PZ Cussons lowers dividend and profit forecast due to currency problems

  • PZ Cussons now expects an adjusted operating profit of £55-60 million this year
  • The company’s shares were the biggest fallers on the FTSE 250 on Wednesday morning

Shares of PZ Cussons fell on Wednesday morning after the group cut its profit forecast and dividend, as the group continues to suffer from the devaluation of the Nigerian naira.

Imperial Leather’s owner now expects adjusted operating profit of £55m to £60m in the current financial year, compared to consensus expectations of £61.5m to £68.2m.

PZ Cussons shares fell 16.4 per cent, or 21 cents, to 107 cents by 10am, making them by some distance the biggest faller on the FTSE 250 Index.

Downgraded forecast: Imperial Leather owner PZ Cussons now expects adjusted operating profit of £55 million to £60 million in the current financial year

CEO Jonathan Myers said the weakening naira, which has been devalued by 70 percent in the past year, is the “most significant challenge we have faced to date.”

Last week, Nigeria devalued its currency for the second time in eight months as part of plans to overhaul its exchange rate system and attract more foreign investment into the country.

PZ Cussons does not expect a “significant recovery” in the value of the naira and has therefore decided to reduce the interim dividend payout by 44 percent to 1.5 per share.

Myers said: ‘While we continue to make good progress in managing this volatility, the further devaluation in recent weeks will inevitably impact our FY24 results.

‘As a board, we have taken the sensible step to reduce the interim dividend in light of the devaluation.’

In the six months ended December 2, the depreciation of the naira contributed to exchange losses of £88.2 million and a £150.6 million decline in net assets for PZ Cussons.

As a result, the Manchester-based company fell to a statutory operating loss of £89.7 million, after posting a profit of £39.2 million the previous year.

Sales also fell 17.8 percent to £277.1 million, although they rose for the ninth quarter in a row on a like-for-like basis, partly due to price increases.

Sales were further hit by lower demand for Cussons Baby products in Indonesia, as well as a weaker Indonesian rupiah and a weaker Australian dollar.

Across Europe and the Americas, sales fell marginally to £97.2m due to reduced purchases from beauty brands Sanctuary Spa and St Tropez, which offset growth in the personal care business in Childs Farm and the UK.

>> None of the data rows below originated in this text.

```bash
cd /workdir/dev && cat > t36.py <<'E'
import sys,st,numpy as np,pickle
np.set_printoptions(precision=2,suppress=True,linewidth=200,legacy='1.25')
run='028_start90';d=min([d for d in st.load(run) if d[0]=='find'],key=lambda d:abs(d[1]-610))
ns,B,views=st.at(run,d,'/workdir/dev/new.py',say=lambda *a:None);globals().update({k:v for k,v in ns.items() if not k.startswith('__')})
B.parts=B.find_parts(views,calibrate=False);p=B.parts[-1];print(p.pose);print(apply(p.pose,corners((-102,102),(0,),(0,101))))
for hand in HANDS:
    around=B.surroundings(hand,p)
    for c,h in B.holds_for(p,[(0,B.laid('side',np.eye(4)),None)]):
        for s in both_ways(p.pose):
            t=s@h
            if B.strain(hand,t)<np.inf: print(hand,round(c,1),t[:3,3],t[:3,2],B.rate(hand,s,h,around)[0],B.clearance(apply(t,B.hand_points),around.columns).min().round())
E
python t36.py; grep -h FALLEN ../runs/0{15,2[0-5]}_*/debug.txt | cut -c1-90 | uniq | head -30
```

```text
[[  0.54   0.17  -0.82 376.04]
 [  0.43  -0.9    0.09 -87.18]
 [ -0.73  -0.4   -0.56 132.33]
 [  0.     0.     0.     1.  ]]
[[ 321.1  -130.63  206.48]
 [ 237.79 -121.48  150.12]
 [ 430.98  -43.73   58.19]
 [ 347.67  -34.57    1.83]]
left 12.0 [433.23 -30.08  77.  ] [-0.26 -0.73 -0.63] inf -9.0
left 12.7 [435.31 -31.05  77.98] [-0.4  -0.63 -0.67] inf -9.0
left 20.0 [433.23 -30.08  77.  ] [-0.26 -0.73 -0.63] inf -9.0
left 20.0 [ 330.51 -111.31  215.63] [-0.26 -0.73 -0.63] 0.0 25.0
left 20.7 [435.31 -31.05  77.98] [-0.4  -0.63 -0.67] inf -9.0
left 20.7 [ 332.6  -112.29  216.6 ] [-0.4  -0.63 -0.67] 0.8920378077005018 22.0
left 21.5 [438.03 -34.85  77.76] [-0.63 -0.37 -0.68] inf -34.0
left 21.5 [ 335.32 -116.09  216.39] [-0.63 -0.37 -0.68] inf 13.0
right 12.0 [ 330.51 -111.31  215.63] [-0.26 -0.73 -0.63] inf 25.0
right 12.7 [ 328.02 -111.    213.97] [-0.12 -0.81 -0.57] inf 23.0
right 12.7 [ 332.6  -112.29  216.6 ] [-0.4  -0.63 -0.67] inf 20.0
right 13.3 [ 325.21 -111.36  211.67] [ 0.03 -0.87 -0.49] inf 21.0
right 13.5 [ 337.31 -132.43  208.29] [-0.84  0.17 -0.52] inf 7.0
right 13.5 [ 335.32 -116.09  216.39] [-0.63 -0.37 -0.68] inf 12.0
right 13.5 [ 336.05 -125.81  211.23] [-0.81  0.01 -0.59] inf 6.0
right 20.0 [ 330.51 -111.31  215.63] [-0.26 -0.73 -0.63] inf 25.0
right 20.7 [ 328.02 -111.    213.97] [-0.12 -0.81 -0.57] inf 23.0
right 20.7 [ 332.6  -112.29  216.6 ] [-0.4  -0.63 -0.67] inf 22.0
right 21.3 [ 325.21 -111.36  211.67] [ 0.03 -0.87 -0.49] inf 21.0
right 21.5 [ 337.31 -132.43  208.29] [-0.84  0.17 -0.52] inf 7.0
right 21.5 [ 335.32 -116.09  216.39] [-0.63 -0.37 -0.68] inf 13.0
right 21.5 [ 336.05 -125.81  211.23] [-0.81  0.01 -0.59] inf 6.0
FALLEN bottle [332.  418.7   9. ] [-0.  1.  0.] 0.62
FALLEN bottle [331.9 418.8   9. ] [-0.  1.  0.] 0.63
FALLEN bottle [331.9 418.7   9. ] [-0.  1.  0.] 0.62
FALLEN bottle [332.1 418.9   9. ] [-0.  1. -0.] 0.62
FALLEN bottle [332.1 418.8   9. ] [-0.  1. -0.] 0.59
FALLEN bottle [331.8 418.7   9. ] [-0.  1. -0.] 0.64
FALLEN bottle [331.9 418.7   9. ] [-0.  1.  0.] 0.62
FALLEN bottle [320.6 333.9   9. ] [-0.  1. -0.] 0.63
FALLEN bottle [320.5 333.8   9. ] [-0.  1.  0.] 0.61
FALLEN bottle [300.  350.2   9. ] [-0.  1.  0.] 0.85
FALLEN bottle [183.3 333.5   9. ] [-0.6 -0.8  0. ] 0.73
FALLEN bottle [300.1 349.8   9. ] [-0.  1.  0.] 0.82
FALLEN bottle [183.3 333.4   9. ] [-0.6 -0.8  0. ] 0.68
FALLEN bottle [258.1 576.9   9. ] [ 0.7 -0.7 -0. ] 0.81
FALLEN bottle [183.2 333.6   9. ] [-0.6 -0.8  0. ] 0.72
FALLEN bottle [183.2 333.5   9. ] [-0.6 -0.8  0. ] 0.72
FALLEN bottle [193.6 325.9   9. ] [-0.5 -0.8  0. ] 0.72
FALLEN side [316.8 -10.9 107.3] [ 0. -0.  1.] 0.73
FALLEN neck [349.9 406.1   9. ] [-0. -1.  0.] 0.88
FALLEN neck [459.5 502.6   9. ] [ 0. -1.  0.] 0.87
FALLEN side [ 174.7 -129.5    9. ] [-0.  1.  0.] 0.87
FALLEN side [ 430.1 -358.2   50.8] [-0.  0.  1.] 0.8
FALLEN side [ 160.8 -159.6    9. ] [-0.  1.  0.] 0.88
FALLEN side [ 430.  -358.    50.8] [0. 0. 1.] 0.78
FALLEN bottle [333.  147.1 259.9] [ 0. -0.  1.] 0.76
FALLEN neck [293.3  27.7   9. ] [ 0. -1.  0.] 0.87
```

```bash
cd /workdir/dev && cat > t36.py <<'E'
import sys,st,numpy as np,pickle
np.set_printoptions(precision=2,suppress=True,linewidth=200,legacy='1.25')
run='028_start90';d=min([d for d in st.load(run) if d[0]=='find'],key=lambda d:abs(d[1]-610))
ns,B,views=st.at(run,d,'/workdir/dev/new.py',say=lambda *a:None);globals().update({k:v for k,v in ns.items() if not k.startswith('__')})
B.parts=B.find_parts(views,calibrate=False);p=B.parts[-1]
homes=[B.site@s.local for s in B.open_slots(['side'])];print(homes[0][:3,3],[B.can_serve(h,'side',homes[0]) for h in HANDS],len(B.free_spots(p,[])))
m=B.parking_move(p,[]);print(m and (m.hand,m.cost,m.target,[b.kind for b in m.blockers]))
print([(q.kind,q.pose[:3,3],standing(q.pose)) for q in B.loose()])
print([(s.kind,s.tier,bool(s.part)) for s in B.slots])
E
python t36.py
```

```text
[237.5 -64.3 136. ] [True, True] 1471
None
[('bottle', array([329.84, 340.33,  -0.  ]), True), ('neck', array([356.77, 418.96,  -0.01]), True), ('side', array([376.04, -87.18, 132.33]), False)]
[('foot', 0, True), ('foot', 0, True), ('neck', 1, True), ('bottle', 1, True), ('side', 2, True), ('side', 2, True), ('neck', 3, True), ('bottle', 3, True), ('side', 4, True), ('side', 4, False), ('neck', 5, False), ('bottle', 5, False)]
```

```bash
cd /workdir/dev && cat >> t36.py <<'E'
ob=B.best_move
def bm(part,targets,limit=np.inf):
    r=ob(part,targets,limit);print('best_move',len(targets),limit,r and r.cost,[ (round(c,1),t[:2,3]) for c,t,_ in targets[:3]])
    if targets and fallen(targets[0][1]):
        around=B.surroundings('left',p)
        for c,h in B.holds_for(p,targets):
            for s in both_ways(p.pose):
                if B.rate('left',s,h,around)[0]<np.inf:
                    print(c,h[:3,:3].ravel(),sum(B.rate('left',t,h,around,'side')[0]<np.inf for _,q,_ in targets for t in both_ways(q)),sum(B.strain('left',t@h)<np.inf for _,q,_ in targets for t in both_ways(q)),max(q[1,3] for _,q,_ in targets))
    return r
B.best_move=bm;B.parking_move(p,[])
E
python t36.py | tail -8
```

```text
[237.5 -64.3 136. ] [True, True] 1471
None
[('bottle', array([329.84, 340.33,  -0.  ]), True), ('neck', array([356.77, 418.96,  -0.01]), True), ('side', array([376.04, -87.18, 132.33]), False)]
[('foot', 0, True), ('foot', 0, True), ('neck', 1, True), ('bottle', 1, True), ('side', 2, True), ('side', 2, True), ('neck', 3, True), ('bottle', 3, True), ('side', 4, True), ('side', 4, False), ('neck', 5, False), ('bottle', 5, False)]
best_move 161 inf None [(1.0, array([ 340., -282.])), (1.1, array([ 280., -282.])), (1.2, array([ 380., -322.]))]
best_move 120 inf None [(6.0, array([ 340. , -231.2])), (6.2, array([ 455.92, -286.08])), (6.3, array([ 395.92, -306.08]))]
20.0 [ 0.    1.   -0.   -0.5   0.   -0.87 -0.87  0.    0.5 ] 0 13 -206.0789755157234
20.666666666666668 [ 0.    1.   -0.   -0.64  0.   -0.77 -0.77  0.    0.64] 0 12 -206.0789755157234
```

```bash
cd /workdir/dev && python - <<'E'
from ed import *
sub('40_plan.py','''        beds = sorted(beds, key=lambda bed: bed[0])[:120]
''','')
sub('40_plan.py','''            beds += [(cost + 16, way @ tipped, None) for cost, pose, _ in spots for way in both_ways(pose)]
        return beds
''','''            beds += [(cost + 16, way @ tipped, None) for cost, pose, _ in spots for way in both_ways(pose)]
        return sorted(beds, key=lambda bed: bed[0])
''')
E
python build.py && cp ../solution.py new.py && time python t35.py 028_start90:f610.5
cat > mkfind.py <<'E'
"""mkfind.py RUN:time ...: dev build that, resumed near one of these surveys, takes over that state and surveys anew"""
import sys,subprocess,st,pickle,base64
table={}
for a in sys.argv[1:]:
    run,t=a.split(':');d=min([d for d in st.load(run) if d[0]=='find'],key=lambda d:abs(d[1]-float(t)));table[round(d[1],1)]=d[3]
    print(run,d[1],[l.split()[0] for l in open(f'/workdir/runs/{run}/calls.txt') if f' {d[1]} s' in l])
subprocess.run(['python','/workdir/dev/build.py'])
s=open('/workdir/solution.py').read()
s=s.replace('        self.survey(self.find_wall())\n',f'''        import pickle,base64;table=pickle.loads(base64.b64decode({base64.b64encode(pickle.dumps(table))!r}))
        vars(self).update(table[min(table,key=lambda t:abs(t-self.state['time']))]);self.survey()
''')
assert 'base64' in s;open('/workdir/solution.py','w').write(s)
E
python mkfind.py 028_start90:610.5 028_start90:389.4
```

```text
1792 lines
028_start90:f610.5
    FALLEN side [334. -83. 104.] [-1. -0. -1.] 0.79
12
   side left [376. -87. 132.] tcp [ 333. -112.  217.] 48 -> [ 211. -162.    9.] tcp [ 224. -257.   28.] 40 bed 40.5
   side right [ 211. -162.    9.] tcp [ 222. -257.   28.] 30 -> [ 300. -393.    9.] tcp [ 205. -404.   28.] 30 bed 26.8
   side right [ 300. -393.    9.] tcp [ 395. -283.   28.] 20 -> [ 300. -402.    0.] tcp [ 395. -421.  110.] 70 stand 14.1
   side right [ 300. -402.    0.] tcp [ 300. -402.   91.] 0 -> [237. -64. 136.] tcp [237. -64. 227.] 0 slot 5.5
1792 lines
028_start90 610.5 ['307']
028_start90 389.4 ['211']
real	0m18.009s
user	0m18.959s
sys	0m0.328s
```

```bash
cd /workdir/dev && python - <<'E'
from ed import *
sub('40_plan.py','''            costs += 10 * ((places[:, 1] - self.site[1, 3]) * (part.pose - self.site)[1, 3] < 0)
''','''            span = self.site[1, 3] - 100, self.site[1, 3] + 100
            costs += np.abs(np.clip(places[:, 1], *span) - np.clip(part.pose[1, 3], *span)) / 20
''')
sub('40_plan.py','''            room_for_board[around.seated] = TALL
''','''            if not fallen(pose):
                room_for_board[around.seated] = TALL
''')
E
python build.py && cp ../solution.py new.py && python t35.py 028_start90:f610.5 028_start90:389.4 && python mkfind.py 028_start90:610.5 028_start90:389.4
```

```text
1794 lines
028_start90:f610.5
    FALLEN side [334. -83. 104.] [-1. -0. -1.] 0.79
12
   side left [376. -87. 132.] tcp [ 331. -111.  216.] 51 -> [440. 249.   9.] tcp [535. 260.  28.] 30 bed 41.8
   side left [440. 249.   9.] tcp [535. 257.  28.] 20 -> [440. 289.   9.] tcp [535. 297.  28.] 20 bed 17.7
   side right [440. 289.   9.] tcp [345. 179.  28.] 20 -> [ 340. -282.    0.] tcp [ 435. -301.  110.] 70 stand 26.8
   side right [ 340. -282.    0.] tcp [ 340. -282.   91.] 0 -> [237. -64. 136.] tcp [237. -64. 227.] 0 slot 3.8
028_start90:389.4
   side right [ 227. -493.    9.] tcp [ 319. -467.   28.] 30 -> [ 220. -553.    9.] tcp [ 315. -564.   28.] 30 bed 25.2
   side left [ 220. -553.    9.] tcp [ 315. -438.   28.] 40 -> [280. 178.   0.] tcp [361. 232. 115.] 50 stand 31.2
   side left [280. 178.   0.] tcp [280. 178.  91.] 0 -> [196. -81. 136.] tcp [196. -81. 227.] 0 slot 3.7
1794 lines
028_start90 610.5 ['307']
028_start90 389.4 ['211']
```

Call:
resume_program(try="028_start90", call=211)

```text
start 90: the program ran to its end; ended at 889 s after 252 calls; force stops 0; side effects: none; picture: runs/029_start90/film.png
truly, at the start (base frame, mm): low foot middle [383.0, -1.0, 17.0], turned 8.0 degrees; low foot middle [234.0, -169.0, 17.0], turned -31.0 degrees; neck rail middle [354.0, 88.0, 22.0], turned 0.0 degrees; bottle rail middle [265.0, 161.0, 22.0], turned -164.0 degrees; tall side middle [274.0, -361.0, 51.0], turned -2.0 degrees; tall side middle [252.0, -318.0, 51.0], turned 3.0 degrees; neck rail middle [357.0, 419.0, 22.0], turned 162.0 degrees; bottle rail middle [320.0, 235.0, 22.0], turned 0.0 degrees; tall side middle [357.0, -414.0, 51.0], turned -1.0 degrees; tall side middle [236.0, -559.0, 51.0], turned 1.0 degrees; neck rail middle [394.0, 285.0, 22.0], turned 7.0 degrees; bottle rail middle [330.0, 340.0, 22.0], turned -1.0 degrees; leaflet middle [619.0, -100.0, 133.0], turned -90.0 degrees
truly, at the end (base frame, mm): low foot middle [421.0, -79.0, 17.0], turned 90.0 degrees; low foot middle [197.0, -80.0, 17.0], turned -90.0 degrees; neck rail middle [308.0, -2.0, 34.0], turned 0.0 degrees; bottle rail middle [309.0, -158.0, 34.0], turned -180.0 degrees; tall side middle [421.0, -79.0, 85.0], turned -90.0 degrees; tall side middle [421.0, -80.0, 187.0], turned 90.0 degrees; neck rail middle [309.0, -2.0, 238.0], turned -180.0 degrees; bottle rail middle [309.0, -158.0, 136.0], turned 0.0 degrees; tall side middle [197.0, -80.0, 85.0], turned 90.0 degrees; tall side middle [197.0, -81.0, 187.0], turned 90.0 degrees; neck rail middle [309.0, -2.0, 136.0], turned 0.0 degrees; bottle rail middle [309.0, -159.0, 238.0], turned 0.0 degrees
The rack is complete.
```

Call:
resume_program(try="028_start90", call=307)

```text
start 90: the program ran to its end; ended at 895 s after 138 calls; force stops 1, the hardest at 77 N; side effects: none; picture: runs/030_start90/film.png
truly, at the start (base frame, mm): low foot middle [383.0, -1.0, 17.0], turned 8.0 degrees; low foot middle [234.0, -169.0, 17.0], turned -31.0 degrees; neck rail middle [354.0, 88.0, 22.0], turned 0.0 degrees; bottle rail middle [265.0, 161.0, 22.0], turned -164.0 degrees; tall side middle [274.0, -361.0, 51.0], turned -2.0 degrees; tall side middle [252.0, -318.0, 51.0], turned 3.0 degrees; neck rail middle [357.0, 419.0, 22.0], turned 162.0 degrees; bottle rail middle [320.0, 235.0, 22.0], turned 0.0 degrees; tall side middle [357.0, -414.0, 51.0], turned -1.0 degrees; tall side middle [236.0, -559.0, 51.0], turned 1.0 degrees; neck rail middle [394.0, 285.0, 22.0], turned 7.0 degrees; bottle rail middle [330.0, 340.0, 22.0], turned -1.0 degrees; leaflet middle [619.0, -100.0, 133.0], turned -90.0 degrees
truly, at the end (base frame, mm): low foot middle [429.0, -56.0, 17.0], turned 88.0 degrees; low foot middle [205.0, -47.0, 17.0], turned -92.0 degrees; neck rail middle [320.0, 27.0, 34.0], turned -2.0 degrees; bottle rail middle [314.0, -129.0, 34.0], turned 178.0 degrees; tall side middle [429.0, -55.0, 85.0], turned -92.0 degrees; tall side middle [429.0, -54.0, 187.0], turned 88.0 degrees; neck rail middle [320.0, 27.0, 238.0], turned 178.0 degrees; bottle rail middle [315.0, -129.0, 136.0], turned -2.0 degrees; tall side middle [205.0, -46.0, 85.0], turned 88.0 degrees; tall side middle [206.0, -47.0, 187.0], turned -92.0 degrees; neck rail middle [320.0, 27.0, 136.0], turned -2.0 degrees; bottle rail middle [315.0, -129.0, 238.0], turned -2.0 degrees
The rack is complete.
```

Founded 140 years ago in Sierra Leone, PZ Cussons’ other brands include Carex and Original Source handwash, baby food maker Rafferty’s Garden and Morning Fresh dishwashing liquid.

Analysts at Numis said: ‘We continue to believe in the potential of PZ Cussons’ management to deliver a material transformation in the quality of earnings for the group, but recognize that recent events in Nigeria will hamper progress towards this delayed the target.’